Le 30 août, le SE-Unsa  a indiqué avec force dans son communiqué de presse de rentrée que «les personnels se refusent à entrer dans un modèle en construction qui a pour objectif de changer la nature même de l’Ecole. Un modèle où la concurrence, la performance, le management seraient les maîtres mots d’un système éducatif concurrentiel dans lequel l’éducation deviendrait un bien de consommation […]. Dans le même temps les personnels perçoivent les limites d’un modèle républicain qui ne tient plus ses promesses et qui n’est plus en capacité d’offrir à chaque élève les voies de son épanouissement personnel et professionnel […]. Notre système éducatif est à la croisée des chemins, conclut le SE-Unsa. L’Education est un droit. Il doit être garanti par l’Etat et relève d’une mission de service public. Il faut tout à la fois cesser l’hémorragie des emplois et refonder l’Ecole de la République ».

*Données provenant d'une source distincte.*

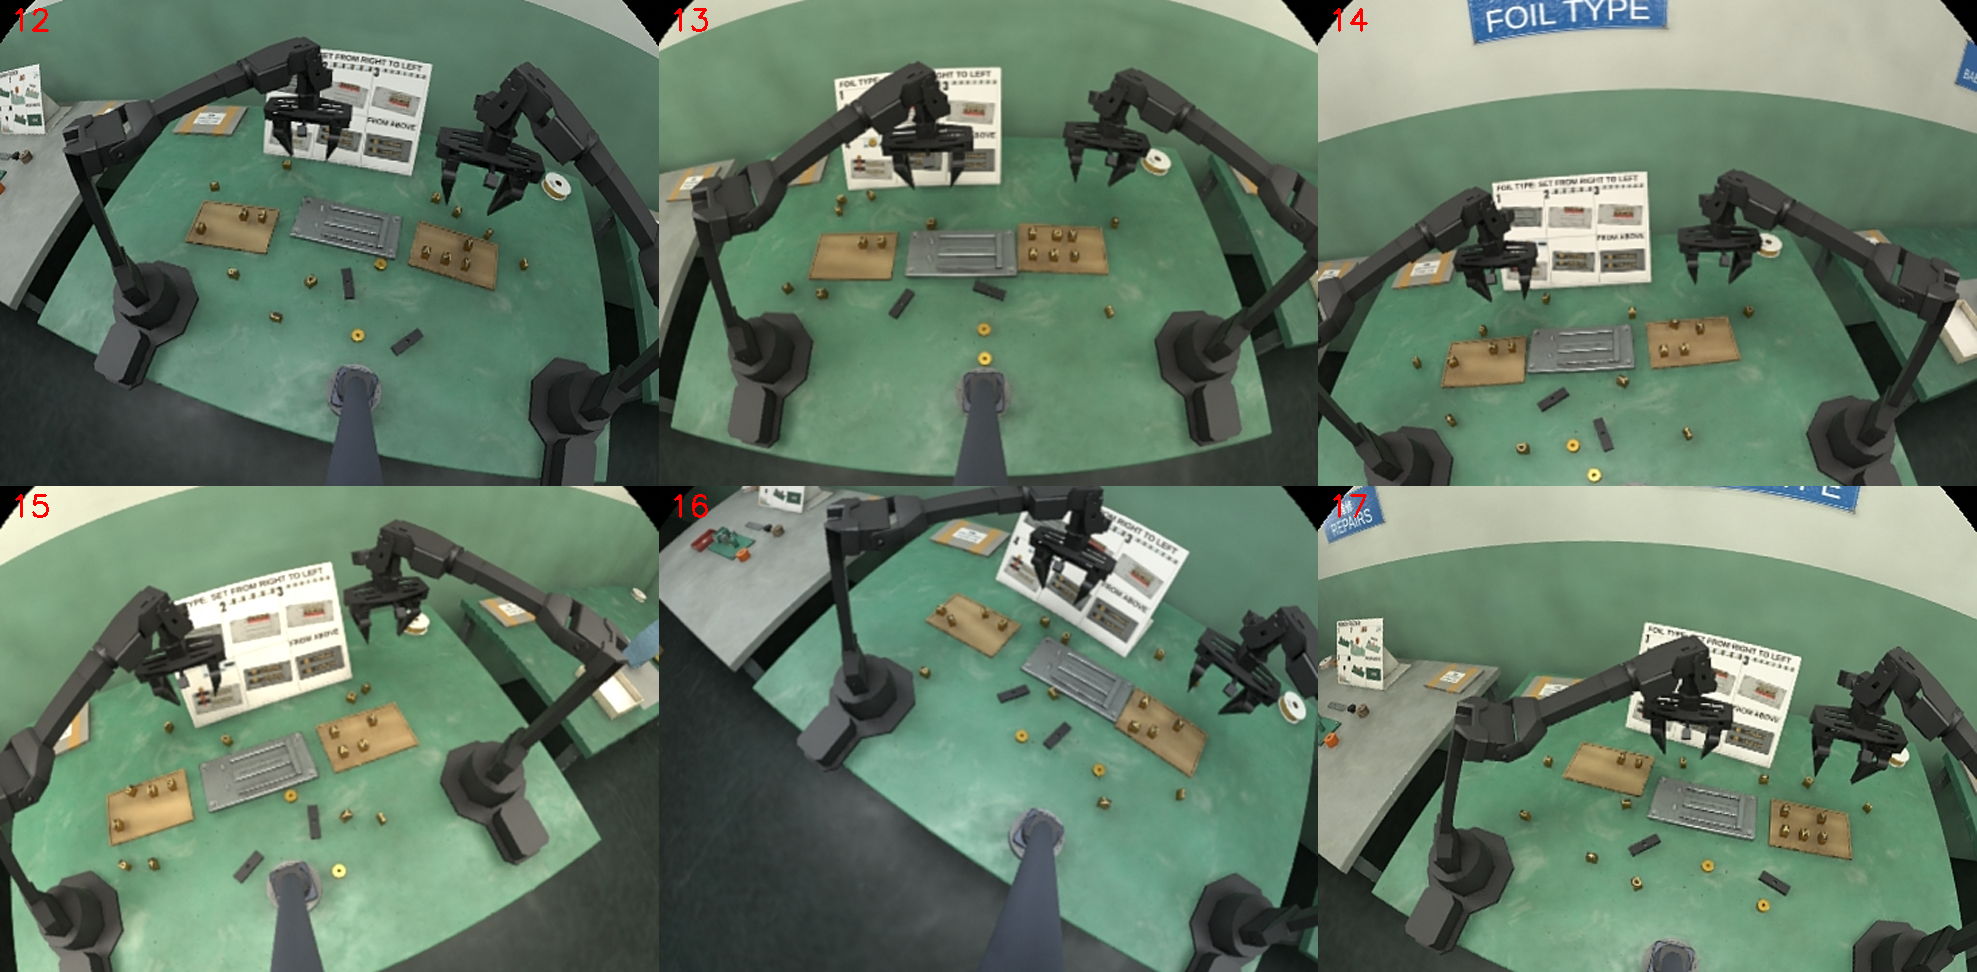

Le candidat du parti socialiste à l’élection présidentielle du printemps 2012 – François Hollande – a déjà proposé en mai de cette année la mise en place d’« un nouveau pacte éducatif pour démocratiser la réussite » : « l’école a réussi le pari de la massification, mais pas celui de la démocratisation de la réussite  [ …]. La démocratisation de la réussite passe d’abord par de nouveaux moyens affectés à l’éducation de nos enfants, et donc par l’arrêt des suppressions d’emplois à l’Education national ; mais aussi par la généralisation de la prise en charge de la petite enfance, par la priorité donnée à l’enseignement primaire… ».

Il convient à l’évidence de  commencer la réflexion et la concertation le plus tôt possible. L’enjeu est bien là, perçu comme l’un des plus importants par les Français en ce moment des présidentielles : refonder notre système éducatif aujourd’hui en crise. Et l’axe principal de sa résolution est bien à l’ordre du jour : la nécessité et la possibilité d’un nouveau pacte éducatif  entre la Nation et les professionnels de l’éducation.